錯綜する意思
会議が終わり退出する者たちが多い中、その男は高そうな会議室の座席に深く腰掛けたまま、ニヤニヤと笑みを浮かべていた。
イナズマと共に、一足早くシャイニング・ウィザードの気配を察知していた彼。
格好はヒーローと言うよりも傭兵に近く、薄くも性能の良いベストにはサバイバルナイフなどの武器が収納されていた。
茶色の短髪に、目元の切り傷がトレードマークだ。
彼の名はガルバン。
ハグトーレに雇われた現在7位のプロヒーローだ。
(相変わらず口だけは達者だねぇ……)
ガルバンは心の中でそう呟く。
言わずもがな、ハグトーレのことだ。
実際は利権しか目にない欲の塊の癖に、口は達者で話術だけ見ればそれなりの能力がある。

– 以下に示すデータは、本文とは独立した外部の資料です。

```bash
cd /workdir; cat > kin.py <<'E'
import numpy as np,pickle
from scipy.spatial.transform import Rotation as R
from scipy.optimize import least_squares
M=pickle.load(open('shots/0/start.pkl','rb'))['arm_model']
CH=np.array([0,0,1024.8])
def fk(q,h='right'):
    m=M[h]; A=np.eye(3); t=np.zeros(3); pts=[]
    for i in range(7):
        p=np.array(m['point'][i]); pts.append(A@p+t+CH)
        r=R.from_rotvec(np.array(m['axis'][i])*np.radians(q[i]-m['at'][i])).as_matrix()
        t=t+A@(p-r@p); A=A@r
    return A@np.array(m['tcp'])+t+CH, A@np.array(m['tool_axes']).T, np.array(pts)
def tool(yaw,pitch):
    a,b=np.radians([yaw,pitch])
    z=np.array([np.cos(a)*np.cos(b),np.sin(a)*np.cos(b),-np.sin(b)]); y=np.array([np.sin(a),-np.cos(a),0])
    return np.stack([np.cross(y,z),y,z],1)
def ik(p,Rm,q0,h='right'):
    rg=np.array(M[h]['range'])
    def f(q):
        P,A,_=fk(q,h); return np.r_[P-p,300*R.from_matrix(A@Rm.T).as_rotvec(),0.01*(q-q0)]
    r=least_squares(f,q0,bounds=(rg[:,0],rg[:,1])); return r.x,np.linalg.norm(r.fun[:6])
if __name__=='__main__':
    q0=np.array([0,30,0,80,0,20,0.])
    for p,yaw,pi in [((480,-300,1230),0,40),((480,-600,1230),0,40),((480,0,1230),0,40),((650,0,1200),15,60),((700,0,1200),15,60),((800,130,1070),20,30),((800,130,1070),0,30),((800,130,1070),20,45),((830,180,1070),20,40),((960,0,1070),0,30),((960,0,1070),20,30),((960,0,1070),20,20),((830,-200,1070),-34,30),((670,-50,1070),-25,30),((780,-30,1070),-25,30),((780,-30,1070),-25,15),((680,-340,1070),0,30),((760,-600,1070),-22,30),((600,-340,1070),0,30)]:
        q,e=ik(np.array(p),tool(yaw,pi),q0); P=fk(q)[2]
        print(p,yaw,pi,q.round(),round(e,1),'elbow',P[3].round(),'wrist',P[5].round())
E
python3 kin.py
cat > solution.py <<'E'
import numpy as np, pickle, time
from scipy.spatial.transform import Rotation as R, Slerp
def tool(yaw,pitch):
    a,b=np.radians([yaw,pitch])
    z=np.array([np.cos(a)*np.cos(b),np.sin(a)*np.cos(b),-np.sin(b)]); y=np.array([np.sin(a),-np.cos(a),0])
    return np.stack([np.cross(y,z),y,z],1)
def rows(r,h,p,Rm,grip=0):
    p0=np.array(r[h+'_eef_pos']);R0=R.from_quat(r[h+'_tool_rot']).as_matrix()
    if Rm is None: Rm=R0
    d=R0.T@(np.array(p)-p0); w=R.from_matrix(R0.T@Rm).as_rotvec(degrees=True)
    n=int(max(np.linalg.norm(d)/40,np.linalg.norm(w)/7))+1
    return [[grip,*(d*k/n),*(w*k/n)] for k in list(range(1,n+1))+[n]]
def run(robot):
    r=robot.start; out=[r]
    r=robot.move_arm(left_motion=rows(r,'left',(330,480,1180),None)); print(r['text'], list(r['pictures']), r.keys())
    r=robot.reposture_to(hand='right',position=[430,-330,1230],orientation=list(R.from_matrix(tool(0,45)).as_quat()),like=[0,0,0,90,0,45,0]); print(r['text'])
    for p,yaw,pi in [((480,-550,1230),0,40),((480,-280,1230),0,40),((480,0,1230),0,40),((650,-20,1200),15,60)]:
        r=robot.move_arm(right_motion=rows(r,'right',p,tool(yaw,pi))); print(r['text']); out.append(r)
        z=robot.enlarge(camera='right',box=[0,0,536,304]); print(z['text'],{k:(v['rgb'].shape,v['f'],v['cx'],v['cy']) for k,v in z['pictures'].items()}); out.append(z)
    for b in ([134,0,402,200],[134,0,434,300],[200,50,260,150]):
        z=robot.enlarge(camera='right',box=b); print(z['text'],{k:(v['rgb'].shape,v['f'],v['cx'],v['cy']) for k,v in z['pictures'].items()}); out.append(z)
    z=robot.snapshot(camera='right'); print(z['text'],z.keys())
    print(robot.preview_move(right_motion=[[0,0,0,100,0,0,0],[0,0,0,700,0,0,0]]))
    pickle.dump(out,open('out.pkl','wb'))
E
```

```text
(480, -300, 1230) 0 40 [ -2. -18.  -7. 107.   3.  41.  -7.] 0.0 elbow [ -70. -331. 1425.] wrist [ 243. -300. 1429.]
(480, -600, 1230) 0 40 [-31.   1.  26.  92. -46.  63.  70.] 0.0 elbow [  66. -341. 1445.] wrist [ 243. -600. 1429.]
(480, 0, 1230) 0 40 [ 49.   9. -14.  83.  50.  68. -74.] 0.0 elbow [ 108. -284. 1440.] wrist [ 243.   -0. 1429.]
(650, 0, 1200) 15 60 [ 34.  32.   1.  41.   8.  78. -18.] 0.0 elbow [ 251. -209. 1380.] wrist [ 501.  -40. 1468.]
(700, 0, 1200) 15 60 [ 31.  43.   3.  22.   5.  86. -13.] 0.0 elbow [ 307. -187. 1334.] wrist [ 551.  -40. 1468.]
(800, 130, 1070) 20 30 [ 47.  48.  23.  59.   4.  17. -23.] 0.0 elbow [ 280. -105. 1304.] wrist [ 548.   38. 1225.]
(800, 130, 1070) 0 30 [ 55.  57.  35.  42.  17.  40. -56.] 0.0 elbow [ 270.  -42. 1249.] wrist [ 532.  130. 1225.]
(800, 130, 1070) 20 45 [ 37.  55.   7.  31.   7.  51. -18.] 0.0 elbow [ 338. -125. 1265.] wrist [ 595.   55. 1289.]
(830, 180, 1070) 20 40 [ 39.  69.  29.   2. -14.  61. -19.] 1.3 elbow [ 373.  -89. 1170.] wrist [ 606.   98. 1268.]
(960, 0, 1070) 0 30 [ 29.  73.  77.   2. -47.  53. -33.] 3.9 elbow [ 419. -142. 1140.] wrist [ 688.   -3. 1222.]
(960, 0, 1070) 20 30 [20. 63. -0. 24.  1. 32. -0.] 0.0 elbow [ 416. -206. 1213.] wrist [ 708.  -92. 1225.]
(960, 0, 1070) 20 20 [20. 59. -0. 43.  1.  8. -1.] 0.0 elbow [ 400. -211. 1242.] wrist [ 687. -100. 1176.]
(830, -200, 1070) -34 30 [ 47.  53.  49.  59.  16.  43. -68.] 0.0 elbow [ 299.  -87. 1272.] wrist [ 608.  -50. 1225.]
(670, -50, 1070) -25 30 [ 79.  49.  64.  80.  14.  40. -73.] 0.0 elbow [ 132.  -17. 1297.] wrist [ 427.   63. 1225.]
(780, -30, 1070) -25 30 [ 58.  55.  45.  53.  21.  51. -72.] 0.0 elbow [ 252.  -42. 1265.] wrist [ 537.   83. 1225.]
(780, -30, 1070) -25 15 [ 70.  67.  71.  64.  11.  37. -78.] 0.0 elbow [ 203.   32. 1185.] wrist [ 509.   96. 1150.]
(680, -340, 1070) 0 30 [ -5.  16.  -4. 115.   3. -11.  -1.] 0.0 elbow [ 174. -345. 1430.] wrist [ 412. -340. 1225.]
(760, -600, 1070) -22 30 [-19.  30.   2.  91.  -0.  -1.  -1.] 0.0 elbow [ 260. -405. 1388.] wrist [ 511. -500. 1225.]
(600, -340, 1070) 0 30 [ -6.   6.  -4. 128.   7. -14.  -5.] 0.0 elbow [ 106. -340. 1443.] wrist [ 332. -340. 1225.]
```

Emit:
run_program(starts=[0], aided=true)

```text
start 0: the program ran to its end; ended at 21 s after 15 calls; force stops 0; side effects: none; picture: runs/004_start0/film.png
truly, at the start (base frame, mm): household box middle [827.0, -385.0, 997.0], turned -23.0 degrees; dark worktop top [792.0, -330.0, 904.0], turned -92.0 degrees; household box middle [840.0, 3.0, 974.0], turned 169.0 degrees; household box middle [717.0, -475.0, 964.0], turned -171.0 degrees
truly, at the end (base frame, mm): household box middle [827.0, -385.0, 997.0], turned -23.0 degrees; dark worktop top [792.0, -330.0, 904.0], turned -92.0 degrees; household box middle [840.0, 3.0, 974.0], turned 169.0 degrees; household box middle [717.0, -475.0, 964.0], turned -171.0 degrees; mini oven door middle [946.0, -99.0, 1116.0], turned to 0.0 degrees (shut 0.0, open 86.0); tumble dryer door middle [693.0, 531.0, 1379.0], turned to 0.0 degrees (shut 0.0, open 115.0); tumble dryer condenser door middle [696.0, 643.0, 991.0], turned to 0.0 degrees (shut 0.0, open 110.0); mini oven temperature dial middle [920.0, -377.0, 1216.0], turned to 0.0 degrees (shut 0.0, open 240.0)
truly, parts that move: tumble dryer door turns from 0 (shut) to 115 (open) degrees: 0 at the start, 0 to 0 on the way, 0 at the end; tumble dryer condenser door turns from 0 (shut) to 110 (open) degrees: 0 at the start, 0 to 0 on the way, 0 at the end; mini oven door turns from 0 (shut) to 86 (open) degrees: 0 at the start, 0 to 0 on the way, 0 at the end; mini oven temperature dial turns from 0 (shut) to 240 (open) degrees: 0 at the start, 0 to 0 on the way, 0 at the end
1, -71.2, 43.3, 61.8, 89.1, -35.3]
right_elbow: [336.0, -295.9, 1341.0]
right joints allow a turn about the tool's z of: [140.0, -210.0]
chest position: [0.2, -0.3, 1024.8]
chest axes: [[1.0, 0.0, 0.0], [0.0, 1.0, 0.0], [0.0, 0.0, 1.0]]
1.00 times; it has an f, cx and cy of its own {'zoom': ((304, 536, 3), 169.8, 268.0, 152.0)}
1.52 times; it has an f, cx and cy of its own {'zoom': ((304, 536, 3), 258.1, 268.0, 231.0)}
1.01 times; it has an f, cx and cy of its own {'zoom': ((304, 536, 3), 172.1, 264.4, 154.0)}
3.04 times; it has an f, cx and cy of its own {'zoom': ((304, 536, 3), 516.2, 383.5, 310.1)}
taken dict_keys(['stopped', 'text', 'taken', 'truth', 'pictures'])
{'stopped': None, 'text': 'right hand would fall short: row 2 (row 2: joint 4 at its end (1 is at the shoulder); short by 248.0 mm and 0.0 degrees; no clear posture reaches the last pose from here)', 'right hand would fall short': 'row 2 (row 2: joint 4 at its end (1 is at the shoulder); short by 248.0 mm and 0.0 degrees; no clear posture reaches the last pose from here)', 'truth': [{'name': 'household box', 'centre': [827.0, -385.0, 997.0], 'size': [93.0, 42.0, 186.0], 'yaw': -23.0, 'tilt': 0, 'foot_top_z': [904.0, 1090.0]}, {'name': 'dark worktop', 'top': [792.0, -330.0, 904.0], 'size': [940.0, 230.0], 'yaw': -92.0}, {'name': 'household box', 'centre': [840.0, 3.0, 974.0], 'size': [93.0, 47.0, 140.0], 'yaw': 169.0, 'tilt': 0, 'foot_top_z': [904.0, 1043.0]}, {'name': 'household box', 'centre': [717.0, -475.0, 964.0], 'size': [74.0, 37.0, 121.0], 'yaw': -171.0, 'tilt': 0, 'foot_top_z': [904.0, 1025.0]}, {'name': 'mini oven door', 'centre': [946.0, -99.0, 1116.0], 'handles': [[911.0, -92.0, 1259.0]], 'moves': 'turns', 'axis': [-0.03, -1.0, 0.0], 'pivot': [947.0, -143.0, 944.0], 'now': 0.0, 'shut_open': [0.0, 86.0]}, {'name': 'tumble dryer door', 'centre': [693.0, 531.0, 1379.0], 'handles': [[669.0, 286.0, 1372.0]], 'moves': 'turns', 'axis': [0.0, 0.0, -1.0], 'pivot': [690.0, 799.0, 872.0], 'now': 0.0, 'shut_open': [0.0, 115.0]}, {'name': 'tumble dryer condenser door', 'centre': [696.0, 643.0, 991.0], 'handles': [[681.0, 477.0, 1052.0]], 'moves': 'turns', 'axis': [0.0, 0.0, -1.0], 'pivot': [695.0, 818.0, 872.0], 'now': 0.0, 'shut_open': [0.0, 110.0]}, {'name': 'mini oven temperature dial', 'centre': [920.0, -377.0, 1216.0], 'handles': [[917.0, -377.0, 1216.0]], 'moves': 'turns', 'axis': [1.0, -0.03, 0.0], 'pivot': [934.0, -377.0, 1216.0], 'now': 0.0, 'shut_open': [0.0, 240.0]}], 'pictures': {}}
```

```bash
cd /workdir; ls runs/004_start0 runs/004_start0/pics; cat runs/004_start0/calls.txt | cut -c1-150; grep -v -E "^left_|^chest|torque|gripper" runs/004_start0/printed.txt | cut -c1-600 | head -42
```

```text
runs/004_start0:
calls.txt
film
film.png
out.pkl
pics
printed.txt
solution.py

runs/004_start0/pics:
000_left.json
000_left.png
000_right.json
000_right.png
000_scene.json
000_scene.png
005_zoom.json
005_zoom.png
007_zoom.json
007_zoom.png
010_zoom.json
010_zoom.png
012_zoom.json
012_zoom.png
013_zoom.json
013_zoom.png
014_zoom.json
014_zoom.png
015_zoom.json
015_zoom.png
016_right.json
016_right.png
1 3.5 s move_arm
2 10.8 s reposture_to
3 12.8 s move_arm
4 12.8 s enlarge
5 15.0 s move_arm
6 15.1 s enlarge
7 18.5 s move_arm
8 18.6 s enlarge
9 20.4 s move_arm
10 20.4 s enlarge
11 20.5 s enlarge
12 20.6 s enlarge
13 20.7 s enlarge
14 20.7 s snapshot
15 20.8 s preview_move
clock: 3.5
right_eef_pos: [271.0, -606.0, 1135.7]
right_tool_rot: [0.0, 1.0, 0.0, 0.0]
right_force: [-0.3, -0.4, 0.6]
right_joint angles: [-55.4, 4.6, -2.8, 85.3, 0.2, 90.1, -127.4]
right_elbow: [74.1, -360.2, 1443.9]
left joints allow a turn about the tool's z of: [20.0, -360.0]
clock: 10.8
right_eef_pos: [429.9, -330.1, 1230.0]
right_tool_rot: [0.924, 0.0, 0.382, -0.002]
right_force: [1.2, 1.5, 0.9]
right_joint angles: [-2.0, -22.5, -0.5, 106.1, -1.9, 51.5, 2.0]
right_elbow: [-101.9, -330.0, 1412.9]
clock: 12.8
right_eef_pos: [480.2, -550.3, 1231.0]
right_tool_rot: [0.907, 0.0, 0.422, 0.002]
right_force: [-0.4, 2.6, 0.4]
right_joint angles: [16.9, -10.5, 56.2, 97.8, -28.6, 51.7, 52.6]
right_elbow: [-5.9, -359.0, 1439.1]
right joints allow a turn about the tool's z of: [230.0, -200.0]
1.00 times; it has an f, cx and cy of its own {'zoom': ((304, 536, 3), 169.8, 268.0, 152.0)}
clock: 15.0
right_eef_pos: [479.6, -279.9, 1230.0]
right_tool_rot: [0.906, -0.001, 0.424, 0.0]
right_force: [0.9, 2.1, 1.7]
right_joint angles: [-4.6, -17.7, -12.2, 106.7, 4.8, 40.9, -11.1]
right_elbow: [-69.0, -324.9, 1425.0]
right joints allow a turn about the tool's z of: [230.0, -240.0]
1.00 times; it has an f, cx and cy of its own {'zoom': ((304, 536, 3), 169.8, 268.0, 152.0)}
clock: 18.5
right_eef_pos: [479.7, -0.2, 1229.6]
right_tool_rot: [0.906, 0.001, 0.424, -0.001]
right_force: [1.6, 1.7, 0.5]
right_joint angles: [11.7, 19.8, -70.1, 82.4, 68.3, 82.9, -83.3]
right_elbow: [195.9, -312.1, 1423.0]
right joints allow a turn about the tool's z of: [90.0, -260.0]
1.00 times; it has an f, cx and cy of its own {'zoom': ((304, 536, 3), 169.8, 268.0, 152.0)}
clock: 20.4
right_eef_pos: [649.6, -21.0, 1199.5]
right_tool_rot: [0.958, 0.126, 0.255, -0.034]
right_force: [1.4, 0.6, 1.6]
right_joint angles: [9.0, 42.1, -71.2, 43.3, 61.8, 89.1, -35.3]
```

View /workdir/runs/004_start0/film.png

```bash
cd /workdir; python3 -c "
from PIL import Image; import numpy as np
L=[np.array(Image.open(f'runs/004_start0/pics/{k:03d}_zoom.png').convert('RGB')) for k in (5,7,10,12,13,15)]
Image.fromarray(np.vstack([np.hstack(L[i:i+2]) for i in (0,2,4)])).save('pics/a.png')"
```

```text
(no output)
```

心にもないことをさも本心かのように話し、役員やヒーロー達を納得させかけていた。
さすがにシャイニング・ウィザードの参戦は意外だったが……。
何にせよ、惜しい奴だと思う。
もう少し性格さえ良ければ、正統派のまさに"正義の味方"とやらになれたのだから。
「……」
視線を感じて見てみると、向かい側に座っていた迅雷ヒーロー、イナズマが鋭い瞳でこちらを見つめていた。
(お〜こわ……)
ガルバンはそうやって軽く笑い飛ばす。
おそらくハグトーレのチグハグさを見抜いたのだろう。
自分との関係を薄々理解した上で、何が目的だと問い詰めているのだ。
勘の良いこった……とガルバンは内心苦笑いした。
好んで針のむしろになる趣味はないので、ガルバンは素知らぬフリをしてそそくさと会議室を後にした。
◇◆◇◆◇◆
(困ったものだ……)
イナズマは頭を悩ませていた。
そそくさと逃げるようにして退出したガルバンからは視線を切り離し、代わりに深々とため息をつく。
シャイニング・ウィザードの介入は想定外だった。
いつも奔放で掴みどころの無い彼女だが、まさか今回の宣戦布告案に賛成するとは……。
一体、何が目的なのだろう。
先程、会長であるシュヴォルテと、意味深な視線を交わしているのをイナズマは目撃していた。
問い詰めることは出来るだろうが………どちらも、はぐらかされて終わりだ。
……そして、ハグトーレも怪しい。
何かと黒い噂の絶えぬ役員だ。
元より嫌いなタチの人間だったが、今回は特にキナ臭い。
「よし、ついにファントムとの直接対決だな!僕達の力を見せつけてやろう!」
「………はぁ……」
隣の勇者は何も考えていないようだが。
いつも通り爽やかな笑顔でキラキラを振り撒きながら、宿敵たるファントムとの直接対決に燃えている。
良い意味でも悪い意味でもブレない男である。
イナズマは、耐え難い頭痛を感じたので一旦考えるのを諦めた。
◇◆◇◆◇◆
(う〜ん、困っちゃったな……)
こちらも席を立たず、難しい顔で悩む栗色の髪の少女。
アイドルグループ"デモンソウルズ"のセンターを務める、ルーシィその人であった。
彼女達デモンソウルズのメンバーはもれなく、アイドル業とヒーロー業を兼任している。
彼女は代表としてこの場に呼ばれていた。
(ファントムさんに宣戦布告かぁ……)
正直、ルーシィは今回の件にかなりの勢いで反対だった。
隣に居た父親に制止されて会議中に文句は言えなかったが、その分、頭の中で湧き出るハグトーレに対する罵詈雑言は限りを知らない。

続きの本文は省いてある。